Examples¶
These examples mirror the sample apps in this repository and focus on the patterns you are most likely to reuse.
Activity-Owned Overlay¶
This is the smallest useful setup: create the window once, set content once, and toggle visibility from the activity.

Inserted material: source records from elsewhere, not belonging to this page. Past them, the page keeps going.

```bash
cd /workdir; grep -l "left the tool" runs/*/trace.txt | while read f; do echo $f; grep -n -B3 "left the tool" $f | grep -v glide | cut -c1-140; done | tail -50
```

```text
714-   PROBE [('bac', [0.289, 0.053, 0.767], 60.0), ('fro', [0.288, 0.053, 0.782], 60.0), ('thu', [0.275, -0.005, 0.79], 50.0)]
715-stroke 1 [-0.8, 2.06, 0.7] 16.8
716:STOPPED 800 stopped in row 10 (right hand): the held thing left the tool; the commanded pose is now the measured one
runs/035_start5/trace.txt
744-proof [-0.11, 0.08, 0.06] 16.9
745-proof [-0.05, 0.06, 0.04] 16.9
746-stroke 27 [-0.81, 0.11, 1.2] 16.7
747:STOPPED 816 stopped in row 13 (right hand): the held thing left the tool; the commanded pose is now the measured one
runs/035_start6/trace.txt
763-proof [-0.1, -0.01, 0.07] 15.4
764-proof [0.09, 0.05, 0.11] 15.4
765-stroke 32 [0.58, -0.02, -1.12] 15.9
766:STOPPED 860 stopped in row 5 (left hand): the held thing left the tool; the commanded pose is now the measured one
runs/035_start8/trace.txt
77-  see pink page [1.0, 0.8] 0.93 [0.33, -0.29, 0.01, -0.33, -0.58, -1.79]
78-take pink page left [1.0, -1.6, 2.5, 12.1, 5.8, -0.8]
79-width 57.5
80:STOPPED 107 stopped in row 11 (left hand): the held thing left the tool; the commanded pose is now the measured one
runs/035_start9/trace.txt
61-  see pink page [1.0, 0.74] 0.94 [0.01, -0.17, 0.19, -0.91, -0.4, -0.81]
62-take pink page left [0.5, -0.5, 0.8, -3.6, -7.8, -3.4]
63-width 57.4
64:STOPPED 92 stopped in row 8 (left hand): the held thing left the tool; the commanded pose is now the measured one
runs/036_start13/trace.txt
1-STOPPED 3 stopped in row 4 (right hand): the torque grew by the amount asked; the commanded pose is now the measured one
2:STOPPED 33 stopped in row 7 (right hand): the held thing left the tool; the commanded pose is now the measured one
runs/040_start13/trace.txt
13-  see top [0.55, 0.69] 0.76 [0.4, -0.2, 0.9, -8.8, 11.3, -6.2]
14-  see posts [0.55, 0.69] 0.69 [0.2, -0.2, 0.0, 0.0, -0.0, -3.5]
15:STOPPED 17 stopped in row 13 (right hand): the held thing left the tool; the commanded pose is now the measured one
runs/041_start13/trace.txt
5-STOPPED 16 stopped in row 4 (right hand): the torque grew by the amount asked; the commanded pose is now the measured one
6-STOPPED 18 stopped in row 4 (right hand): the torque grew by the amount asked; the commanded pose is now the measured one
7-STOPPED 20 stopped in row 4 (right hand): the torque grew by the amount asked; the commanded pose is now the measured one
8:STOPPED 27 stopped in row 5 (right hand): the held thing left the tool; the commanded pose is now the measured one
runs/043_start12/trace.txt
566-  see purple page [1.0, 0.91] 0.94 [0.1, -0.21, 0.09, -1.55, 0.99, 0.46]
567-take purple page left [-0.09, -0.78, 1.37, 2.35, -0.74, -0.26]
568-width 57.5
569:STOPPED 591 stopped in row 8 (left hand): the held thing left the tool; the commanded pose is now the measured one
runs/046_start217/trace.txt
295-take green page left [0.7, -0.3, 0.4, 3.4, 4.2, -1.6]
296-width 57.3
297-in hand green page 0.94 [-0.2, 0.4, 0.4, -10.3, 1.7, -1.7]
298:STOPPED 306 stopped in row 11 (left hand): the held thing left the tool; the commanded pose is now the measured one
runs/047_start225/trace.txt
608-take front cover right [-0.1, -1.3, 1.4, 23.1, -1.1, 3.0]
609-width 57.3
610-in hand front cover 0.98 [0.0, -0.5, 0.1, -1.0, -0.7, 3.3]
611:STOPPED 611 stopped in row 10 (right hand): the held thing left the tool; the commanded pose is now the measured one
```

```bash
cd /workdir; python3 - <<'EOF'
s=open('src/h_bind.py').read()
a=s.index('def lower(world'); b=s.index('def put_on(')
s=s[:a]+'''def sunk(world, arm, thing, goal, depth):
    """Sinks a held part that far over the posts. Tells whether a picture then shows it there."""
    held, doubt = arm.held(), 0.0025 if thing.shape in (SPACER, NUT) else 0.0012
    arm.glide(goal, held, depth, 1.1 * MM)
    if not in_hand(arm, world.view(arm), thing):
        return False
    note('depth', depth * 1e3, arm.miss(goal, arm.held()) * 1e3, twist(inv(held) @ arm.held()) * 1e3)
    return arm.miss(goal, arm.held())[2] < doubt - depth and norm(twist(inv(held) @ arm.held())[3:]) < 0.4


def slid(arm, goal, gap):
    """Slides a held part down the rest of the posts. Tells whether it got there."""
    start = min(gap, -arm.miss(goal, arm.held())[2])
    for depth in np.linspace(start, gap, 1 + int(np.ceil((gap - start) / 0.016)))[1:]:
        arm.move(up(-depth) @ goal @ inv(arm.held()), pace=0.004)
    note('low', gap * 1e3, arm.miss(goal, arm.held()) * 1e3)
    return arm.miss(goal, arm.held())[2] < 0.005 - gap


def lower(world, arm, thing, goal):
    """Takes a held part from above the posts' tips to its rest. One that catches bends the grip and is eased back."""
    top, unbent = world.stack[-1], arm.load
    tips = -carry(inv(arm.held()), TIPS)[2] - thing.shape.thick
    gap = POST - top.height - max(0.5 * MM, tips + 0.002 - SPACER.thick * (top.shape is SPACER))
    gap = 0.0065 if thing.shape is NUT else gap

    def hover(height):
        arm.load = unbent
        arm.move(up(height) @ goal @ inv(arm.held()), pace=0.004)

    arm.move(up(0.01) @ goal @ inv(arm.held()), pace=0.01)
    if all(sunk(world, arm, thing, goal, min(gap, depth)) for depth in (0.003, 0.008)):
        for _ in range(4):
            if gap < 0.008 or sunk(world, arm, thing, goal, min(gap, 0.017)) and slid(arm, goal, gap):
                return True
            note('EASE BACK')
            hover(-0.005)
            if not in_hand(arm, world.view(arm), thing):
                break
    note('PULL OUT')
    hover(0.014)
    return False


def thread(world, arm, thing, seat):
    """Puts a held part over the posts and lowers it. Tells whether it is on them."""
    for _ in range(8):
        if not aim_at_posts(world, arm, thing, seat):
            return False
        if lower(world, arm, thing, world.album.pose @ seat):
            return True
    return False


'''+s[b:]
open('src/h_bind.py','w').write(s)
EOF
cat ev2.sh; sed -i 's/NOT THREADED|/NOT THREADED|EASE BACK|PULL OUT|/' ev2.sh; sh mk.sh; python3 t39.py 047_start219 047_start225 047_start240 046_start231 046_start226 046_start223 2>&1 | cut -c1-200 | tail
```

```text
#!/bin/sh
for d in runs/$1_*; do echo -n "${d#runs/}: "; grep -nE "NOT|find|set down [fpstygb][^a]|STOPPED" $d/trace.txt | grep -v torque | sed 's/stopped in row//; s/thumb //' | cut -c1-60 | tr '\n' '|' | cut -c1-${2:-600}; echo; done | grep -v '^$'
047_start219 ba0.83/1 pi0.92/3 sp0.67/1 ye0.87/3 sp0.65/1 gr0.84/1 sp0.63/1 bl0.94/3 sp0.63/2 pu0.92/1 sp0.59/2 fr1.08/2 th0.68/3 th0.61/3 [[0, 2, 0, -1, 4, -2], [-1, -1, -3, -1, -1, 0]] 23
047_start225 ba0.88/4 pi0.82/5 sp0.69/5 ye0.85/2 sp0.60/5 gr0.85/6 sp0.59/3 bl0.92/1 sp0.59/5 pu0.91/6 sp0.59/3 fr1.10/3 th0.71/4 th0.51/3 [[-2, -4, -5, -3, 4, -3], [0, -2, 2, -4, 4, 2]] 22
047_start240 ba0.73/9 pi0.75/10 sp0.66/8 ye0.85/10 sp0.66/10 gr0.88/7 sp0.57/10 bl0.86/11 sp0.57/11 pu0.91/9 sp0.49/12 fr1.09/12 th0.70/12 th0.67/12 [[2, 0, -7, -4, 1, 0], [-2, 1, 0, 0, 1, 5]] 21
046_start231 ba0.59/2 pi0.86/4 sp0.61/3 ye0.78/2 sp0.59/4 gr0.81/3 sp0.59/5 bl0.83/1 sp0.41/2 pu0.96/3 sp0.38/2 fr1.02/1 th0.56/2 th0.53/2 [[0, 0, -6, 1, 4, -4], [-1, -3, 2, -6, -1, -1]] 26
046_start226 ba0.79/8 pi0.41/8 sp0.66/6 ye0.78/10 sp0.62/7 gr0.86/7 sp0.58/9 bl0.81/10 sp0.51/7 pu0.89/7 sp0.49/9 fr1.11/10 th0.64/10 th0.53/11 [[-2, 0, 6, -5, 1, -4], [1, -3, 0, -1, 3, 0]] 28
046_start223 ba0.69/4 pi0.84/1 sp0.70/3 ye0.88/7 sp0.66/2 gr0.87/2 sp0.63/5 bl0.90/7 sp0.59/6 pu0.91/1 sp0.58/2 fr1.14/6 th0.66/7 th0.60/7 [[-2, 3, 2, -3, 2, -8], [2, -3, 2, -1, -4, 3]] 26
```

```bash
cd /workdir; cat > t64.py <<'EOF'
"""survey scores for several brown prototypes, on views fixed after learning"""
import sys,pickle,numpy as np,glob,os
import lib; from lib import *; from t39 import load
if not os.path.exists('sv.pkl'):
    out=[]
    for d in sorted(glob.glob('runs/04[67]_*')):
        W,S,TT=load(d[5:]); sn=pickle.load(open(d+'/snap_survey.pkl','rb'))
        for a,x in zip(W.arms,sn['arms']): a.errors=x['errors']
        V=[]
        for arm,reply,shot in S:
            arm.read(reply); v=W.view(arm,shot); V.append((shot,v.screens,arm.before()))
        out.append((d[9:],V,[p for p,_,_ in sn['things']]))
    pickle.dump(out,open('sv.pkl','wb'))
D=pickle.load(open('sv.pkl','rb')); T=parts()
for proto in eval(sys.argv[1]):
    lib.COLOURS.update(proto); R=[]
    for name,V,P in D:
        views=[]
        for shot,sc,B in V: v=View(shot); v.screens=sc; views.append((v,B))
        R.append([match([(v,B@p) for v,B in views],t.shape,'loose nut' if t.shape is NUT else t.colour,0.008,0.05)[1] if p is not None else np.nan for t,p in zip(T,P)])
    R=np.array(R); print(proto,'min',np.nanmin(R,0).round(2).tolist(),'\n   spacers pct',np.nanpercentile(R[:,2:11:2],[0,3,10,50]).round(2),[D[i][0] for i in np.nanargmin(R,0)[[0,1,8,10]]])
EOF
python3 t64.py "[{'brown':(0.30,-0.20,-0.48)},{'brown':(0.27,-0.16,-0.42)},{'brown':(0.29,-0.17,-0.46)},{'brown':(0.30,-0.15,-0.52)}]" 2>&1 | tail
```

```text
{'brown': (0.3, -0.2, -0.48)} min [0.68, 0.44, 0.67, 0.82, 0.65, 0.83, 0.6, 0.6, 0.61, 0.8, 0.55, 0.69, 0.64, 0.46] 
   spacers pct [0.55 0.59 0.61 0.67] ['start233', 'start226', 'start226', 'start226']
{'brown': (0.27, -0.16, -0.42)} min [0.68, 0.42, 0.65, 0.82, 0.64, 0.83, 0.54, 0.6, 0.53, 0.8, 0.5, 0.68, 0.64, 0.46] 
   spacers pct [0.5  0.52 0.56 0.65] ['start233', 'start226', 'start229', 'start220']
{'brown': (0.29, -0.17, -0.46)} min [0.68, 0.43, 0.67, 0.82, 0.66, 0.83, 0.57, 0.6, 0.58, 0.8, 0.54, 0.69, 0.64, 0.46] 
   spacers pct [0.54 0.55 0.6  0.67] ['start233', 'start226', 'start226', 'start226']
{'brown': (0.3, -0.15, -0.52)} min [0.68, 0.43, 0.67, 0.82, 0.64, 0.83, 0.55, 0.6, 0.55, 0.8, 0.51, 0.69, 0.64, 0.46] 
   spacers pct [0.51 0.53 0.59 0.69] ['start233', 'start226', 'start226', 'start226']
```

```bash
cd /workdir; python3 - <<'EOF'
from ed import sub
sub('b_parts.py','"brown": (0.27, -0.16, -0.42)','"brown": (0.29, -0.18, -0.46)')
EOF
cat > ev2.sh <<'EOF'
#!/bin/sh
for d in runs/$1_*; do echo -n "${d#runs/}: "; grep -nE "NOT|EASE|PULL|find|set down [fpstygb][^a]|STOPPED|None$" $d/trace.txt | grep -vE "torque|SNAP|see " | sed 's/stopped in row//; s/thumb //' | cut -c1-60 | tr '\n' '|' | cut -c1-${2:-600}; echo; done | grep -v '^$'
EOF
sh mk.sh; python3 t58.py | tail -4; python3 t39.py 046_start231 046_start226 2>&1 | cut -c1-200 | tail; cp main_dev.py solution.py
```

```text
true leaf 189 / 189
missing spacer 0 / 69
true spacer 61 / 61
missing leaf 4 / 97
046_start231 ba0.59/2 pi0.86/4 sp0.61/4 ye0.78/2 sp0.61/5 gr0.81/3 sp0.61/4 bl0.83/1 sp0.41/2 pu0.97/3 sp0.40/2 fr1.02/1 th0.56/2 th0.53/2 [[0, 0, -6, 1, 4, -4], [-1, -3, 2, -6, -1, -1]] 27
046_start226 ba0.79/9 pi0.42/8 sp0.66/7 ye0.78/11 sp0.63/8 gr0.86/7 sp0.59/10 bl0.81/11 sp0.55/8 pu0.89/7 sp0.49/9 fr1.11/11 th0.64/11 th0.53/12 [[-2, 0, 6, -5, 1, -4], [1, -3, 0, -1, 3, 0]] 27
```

class MainActivity : AppCompatActivity() {
private val floatingWindow by lazy {
ComposeFloatingWindow(applicationContext).apply {
setContent {
FloatingActionButton(
modifier = Modifier.dragFloatingWindow(),
onClick = { /* Open something */ },
) {
Icon(Icons.Default.Done, contentDescription = "Show dialog")
}
}
}
}
private fun showOverlay() {
if (floatingWindow.isAvailable()) {
floatingWindow.show()
} else {
requestOverlayPermission(this)
}
}
private fun hideOverlay() {
floatingWindow.hide()
}
override fun onDestroy() {
floatingWindow.close()
super.onDestroy()
}
}
Use this shape when the overlay is a companion to an activity screen and does not need to survive process-local navigation.
Service-Owned Overlay¶
For overlays that should keep running after an activity goes away, create the window in a Service.
class MyService : Service() {
private val floatingWindow by lazy {
ComposeServiceFloatingWindow(this).apply {
setContent {
FloatingActionButton(
modifier = Modifier.dragServiceFloatingWindow(),
onClick = { /* Service action */ },
) {
Icon(Icons.Default.Call, contentDescription = "Action")
}
}
}
}
override fun onCreate() {
super.onCreate()
floatingWindow.show()
}
override fun onDestroy() {
floatingWindow.close()
super.onDestroy()
}
override fun onBind(intent: Intent?): IBinder? = null
}
This is the right model for chat heads, quick tools, and utility overlays that need an independent lifecycle.
Dialog From The Overlay¶
Use SystemAlertDialog when you want a Material-styled prompt above the overlay.
@Composable
fun FloatingScreen(vm: FloatingViewModel = viewModel()) {
val showing by vm.dialogVisible.collectAsStateWithLifecycle()
if (showing) {
SystemAlertDialog(
onDismissRequest = vm::dismissDialog,
confirmButton = {
TextButton(onClick = vm::dismissDialog) {
Text("OK")
}
},
text = { Text("This is a system dialog") },
)
}
FloatingActionButton(
modifier = Modifier.dragFloatingWindow(),
onClick = vm::showDialog,
) {
Icon(Icons.Default.Done, contentDescription = null)
}
}
Full-Screen Custom Dialog¶
Use SystemDialog when the alert-dialog slot API is too restrictive.
if (showingDialog) {
SystemDialog(
onDismissRequest = { showingDialog = false },
properties = SystemDialogProperties(
usePlatformDefaultWidth = false,
),
) {
Surface(modifier = Modifier.fillMaxSize()) {
Column(
modifier = Modifier.fillMaxSize(),
verticalArrangement = Arrangement.Center,
horizontalAlignment = Alignment.CenterHorizontally,
) {
Text("This is a full-screen dialog")
Button(onClick = { showingDialog = false }) {
Text("Dismiss")
}
}
}
}
}
Text Input Inside An Overlay¶
If your overlay contains TextField or OutlinedTextField, use the provided interaction source.
@Composable
fun OverlayInput() {
var text by rememberSaveable { mutableStateOf("") }
val interactionSource = rememberFloatingWindowInteractionSource()
OutlinedTextField(
value = text,
onValueChange = { text = it },
interactionSource = interactionSource,
label = { Text("Type something") },
)
}
For a service-based overlay, switch to rememberServiceFloatingWindowInteractionSource().
Persist Window Position¶
The drag modifiers expose the current position through onDrag, so persisting coordinates is straightforward.
FloatingActionButton(
modifier = Modifier.dragFloatingWindow(
onDrag = { left, top ->
savedPosition = left to top
},
),
onClick = { /* ... */ },
) {
Icon(Icons.Default.Done, contentDescription = null)
}
Restore those coordinates before showing the window again:
val overlay = ComposeFloatingWindow(applicationContext).apply {
windowParams.x = savedPosition.first
windowParams.y = savedPosition.second
setContent { OverlayContent() }
}
The samples/service-hilt module demonstrates the same idea with a repository-backed value.